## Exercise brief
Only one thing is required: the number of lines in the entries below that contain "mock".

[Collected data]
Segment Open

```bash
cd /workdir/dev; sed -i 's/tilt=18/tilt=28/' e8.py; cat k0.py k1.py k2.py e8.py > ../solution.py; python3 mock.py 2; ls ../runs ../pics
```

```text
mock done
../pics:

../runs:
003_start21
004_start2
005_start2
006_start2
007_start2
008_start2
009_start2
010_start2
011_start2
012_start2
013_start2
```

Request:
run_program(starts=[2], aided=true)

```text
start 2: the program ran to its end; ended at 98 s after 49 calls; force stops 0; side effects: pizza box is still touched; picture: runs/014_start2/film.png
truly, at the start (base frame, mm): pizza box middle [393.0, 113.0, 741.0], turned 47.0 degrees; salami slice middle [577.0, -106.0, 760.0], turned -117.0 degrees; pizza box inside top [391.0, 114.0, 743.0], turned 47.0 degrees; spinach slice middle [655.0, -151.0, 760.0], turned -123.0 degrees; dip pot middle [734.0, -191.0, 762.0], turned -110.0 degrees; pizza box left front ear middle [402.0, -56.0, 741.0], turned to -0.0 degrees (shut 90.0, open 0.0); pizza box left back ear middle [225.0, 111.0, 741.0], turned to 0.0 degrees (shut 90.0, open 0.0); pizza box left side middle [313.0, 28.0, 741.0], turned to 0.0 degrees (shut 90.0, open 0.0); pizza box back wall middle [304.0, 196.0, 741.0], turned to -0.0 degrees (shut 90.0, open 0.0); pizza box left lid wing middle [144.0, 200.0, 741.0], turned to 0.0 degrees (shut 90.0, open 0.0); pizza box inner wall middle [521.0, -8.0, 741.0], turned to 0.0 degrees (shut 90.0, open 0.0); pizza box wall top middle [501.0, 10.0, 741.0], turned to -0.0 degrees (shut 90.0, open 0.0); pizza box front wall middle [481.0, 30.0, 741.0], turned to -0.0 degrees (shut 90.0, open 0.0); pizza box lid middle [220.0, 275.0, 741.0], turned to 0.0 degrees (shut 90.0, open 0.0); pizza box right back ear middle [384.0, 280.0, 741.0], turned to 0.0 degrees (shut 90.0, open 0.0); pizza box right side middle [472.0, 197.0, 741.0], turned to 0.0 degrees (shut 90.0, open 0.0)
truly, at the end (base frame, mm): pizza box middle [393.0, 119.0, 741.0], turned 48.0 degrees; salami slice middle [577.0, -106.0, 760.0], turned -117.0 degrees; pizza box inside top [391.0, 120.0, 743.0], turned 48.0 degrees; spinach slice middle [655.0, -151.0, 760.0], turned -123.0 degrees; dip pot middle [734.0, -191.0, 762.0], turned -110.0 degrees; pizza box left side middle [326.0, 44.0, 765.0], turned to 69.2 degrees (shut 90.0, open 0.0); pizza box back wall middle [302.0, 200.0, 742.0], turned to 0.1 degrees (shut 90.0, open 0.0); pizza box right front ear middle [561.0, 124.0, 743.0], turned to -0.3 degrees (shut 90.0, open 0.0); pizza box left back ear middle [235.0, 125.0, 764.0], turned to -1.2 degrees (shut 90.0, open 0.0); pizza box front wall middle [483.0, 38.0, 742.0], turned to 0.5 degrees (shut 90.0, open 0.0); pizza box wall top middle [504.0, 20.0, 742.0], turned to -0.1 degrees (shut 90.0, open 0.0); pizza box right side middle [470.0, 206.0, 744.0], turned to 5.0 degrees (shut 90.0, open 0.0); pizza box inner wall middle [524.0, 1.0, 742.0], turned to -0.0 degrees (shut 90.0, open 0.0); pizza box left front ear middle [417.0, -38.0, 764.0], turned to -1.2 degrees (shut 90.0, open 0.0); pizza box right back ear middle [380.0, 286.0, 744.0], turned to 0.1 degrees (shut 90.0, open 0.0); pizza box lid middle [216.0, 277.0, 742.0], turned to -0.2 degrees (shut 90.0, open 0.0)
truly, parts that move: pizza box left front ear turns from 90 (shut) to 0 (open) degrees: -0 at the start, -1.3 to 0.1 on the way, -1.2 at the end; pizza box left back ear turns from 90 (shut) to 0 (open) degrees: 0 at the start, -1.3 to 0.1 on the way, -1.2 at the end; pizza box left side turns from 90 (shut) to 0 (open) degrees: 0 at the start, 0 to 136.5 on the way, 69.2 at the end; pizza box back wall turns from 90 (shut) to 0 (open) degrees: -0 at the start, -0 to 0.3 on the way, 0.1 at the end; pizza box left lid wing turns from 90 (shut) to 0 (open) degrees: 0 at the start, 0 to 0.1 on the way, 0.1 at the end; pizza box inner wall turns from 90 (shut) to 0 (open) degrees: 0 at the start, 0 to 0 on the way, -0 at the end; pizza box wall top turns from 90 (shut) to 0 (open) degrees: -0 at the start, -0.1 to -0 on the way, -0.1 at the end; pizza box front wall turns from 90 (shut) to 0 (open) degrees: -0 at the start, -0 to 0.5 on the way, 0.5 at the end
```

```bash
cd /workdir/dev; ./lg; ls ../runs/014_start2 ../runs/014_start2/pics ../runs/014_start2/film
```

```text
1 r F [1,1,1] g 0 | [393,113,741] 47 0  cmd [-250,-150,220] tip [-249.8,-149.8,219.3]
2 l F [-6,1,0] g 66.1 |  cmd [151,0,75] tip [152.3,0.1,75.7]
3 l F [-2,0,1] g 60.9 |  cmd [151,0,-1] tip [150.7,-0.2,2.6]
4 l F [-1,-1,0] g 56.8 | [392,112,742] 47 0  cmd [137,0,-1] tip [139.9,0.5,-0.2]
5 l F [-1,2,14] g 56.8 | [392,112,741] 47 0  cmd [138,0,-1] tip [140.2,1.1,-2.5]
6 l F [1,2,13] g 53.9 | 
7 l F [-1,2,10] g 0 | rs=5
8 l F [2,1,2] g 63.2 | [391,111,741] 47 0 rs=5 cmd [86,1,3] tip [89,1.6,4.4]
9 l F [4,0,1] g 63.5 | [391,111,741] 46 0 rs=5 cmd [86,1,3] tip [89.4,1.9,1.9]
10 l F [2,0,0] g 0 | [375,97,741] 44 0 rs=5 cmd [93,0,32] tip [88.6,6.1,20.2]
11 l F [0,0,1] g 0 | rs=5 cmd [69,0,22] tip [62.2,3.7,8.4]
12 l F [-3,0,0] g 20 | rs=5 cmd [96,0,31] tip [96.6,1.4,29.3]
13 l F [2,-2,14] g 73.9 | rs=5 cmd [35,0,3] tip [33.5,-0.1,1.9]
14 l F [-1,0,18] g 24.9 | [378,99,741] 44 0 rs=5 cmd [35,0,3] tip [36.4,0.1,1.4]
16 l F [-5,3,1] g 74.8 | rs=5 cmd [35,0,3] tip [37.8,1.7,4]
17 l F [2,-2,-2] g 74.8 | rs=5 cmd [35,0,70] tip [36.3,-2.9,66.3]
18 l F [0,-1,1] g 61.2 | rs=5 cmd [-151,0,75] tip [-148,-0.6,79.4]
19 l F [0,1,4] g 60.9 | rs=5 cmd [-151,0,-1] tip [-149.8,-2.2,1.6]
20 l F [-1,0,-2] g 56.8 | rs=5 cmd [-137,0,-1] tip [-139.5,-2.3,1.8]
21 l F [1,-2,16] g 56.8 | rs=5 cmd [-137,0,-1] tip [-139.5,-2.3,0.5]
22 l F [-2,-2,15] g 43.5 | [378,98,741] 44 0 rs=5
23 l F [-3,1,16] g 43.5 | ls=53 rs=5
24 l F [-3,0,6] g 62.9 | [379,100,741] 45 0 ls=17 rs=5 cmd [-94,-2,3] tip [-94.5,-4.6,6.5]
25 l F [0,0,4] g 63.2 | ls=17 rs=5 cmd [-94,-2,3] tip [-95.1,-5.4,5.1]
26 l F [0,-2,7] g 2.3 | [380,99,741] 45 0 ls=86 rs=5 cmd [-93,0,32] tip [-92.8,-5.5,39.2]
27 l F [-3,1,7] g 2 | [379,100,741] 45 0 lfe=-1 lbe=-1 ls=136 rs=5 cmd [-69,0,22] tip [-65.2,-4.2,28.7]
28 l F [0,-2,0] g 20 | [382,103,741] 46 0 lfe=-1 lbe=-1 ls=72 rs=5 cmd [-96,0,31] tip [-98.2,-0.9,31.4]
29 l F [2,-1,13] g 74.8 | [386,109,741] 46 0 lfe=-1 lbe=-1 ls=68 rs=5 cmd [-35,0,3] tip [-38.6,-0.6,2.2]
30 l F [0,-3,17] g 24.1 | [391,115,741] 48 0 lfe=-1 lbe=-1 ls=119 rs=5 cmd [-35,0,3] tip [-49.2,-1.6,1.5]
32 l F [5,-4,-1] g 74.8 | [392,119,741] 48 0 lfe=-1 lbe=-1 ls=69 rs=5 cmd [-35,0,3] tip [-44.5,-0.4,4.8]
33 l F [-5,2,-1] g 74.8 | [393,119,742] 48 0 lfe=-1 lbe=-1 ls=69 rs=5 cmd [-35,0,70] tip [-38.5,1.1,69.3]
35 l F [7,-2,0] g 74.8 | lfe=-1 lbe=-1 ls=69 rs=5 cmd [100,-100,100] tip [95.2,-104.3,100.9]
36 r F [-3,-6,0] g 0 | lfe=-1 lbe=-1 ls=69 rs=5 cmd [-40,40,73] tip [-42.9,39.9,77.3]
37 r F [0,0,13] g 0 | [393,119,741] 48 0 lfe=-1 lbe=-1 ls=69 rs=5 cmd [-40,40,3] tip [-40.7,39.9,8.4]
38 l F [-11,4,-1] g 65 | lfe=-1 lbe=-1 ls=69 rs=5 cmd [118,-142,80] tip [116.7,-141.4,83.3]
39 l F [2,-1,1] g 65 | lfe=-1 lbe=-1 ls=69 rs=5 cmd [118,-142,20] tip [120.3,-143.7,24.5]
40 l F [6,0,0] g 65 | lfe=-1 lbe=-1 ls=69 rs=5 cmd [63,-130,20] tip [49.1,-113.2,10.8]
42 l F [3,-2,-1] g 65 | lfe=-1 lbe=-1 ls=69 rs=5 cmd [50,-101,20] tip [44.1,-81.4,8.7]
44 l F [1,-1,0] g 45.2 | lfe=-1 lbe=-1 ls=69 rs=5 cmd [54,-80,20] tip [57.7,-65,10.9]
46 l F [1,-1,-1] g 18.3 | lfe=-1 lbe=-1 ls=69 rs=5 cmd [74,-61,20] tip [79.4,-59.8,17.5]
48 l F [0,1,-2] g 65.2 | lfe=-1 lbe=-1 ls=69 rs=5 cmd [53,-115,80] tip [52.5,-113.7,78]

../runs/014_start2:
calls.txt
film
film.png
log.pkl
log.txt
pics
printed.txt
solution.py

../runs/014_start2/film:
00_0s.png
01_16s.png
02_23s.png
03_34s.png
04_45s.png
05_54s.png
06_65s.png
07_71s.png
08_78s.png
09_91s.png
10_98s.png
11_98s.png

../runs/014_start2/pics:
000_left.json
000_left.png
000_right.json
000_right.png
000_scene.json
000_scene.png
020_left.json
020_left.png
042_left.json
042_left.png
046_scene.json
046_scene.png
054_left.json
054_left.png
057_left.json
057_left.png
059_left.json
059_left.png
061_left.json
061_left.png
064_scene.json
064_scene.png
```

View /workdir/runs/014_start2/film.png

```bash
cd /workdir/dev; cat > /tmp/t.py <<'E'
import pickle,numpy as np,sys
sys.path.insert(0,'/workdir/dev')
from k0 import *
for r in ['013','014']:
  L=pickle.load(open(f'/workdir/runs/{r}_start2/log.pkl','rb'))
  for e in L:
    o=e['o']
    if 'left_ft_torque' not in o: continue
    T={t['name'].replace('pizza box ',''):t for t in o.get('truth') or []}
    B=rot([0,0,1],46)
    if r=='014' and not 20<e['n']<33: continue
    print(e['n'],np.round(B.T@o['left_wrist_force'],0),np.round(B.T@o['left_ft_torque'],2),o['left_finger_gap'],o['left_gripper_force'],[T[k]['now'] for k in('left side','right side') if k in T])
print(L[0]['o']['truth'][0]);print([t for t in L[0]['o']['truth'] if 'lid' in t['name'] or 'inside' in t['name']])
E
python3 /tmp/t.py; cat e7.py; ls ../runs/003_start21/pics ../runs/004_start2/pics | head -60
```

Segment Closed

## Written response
2